Ярослав медленно поднял шапку отряхнул, в стал по стойке смирно и зло глянув на воина, произнес.
— Я свободный человек, а не холоп и теперь от дам сотню за две ногаты — прорычал он, не отводя прямого взгляда от воина.
— Ахахаха, не холоп… — опять развеселился тиун и его воины вмести с ним.
— Так он сын купца заезжего, а не старосты — смеясь, проронил один из воинов.
Тиун отдышавшись полез в свой в свой кошель и достал оттуда монету и с грохотом прибил ее к столу.
— Вот тебе куна за твои древки, рассмешил ты меня знатно — сказал он, убирая руку с монеты.
— Благодарю, Борис Федорович за Вашу щедрость — коротко кивнул отрок.
— Борис Федорович наши древки добрые но коротковаты для лука, они для самострелов слажены, но я могу тебе длинные сладить для луков и после посевной привести в Тулу, скажем по две куны за сотню древок- лукаво прищурился Ярослав.

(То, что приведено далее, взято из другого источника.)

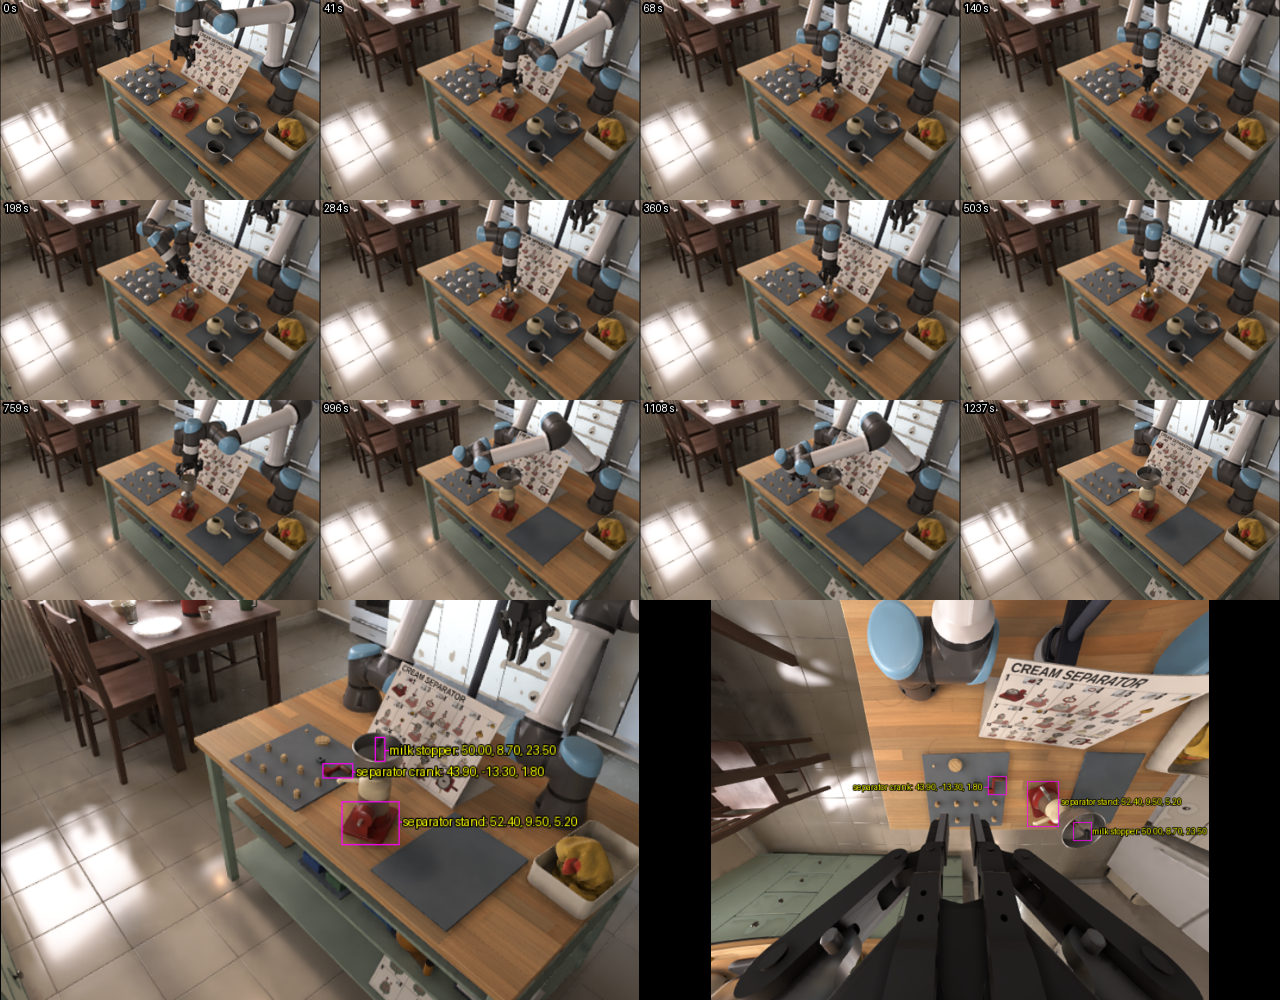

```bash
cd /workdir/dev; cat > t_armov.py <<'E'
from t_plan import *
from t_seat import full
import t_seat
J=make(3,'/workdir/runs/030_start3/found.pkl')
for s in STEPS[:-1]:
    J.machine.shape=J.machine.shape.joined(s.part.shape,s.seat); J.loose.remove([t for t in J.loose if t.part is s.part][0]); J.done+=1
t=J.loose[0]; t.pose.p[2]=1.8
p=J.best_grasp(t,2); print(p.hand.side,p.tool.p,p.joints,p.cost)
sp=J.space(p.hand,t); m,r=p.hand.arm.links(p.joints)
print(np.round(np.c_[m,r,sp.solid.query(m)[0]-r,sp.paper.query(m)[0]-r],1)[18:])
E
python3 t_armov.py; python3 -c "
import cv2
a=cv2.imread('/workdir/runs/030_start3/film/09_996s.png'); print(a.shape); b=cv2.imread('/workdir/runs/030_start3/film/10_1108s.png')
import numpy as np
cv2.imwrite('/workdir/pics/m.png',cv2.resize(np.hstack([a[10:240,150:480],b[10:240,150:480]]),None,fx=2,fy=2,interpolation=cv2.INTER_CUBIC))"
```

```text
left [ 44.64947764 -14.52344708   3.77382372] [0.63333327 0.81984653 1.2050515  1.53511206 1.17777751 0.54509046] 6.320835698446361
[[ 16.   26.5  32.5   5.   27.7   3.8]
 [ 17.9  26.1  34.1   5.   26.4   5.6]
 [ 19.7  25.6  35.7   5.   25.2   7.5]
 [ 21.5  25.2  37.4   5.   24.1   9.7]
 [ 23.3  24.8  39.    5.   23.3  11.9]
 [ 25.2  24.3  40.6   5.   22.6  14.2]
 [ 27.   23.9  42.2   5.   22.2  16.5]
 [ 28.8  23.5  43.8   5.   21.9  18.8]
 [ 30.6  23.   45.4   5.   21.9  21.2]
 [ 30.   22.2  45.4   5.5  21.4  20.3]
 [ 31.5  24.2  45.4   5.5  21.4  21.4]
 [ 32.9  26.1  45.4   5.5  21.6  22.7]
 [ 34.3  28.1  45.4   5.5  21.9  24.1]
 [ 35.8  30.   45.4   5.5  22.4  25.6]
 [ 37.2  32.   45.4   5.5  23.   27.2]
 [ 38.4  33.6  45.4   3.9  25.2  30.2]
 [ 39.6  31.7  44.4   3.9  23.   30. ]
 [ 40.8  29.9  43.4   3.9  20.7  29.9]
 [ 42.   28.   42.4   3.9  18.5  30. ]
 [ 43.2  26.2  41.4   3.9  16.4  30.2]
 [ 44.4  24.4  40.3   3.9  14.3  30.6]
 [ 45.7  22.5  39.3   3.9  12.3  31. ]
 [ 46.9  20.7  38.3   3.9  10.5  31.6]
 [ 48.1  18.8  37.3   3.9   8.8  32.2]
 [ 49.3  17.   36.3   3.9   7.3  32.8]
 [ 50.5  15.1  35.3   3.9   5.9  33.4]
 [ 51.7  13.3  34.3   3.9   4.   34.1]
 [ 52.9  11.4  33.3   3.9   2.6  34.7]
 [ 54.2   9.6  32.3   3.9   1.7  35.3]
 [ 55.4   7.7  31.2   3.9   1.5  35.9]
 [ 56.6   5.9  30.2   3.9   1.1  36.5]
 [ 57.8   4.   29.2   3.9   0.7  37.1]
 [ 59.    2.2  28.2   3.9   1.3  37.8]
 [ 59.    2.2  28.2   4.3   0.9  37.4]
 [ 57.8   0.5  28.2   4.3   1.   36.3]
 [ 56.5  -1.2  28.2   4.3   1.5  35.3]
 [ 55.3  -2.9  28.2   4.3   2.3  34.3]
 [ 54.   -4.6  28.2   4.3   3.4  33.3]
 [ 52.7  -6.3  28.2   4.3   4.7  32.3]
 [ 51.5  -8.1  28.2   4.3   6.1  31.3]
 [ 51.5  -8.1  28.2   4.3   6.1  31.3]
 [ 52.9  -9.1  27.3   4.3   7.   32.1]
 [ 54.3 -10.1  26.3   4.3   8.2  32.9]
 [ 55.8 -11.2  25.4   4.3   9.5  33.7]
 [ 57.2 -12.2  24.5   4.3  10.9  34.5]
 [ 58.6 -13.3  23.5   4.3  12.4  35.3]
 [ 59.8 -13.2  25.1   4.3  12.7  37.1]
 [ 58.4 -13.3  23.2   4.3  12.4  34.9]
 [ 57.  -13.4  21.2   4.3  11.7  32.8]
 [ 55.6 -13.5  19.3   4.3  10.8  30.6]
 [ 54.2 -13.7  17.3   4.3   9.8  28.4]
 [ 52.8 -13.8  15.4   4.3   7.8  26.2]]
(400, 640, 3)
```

— И сколько ты сладишь мне таких? — так же лукаво спросил тиун.
— Скажем пять тысяч.
— Ахахахаха, ты хоть представляешь сколько это? — опять рассмеялся тиун.
— Так точно, пол сотни сотен — серьезно ответил Ярик.
— Хорошо ежели привезешь к лету древки возьму у тебя все какие сладишь по две куны за сотню, и рыбы копченой свой тоже прихвати, и вот- тиун полез в кошель и достал еще монету.
— Это тебе еще куна принеси с утра сотню рыб копченых- подвинул к краю стола две монеты Борис Федорович.
— Будет сделано — сказал Ярослав и коротким движением сгреб монеты — разрешите идти?
— Ступай отрок, видно правду Никон сказывал, видимо действительно с тобой ангелы говорили — указал на выход Борис.
Ярослав вышел из дома старосты на негнущихся ногах, руки вспотели и его начало слегка потряхивать, он наконец-то осознал, что прошел по краю пропасти. Ведь в текущее время все бытие определял статус человека, а его статус был самым низким, по сути, он был отроком, ребенком.
Не далеко от него промелькнула тень и из темноты показался его брат Мстислав, а за ним еще десяток ребят в охотничьем облачении с арбалетами в руках.
— Это что еще такое? — удивлено, спросил Ярик.
— Ярослав мы боялись, что тиун с тобой что-нибудь сделает, и вот собрались тебя прикрыть — виновато произнес брат.
— Спасибо други мои, я это очень оценил — торжественно произнес Ярик.
— А сейчас быстро домой, пока вас воины тиуна не заметили, один за всех и все за одного.
— Завтра с восходом солнца жду вас возле школы, у нас есть задание от него — закончил разговор подросток.
И ребята начали быстро расходится по домам, они не подозревали, что в этот самый момент в сенях дома стоял Тимофей воин тиуна и с задумчивым видом наблюдал за этой страной ночной картиной.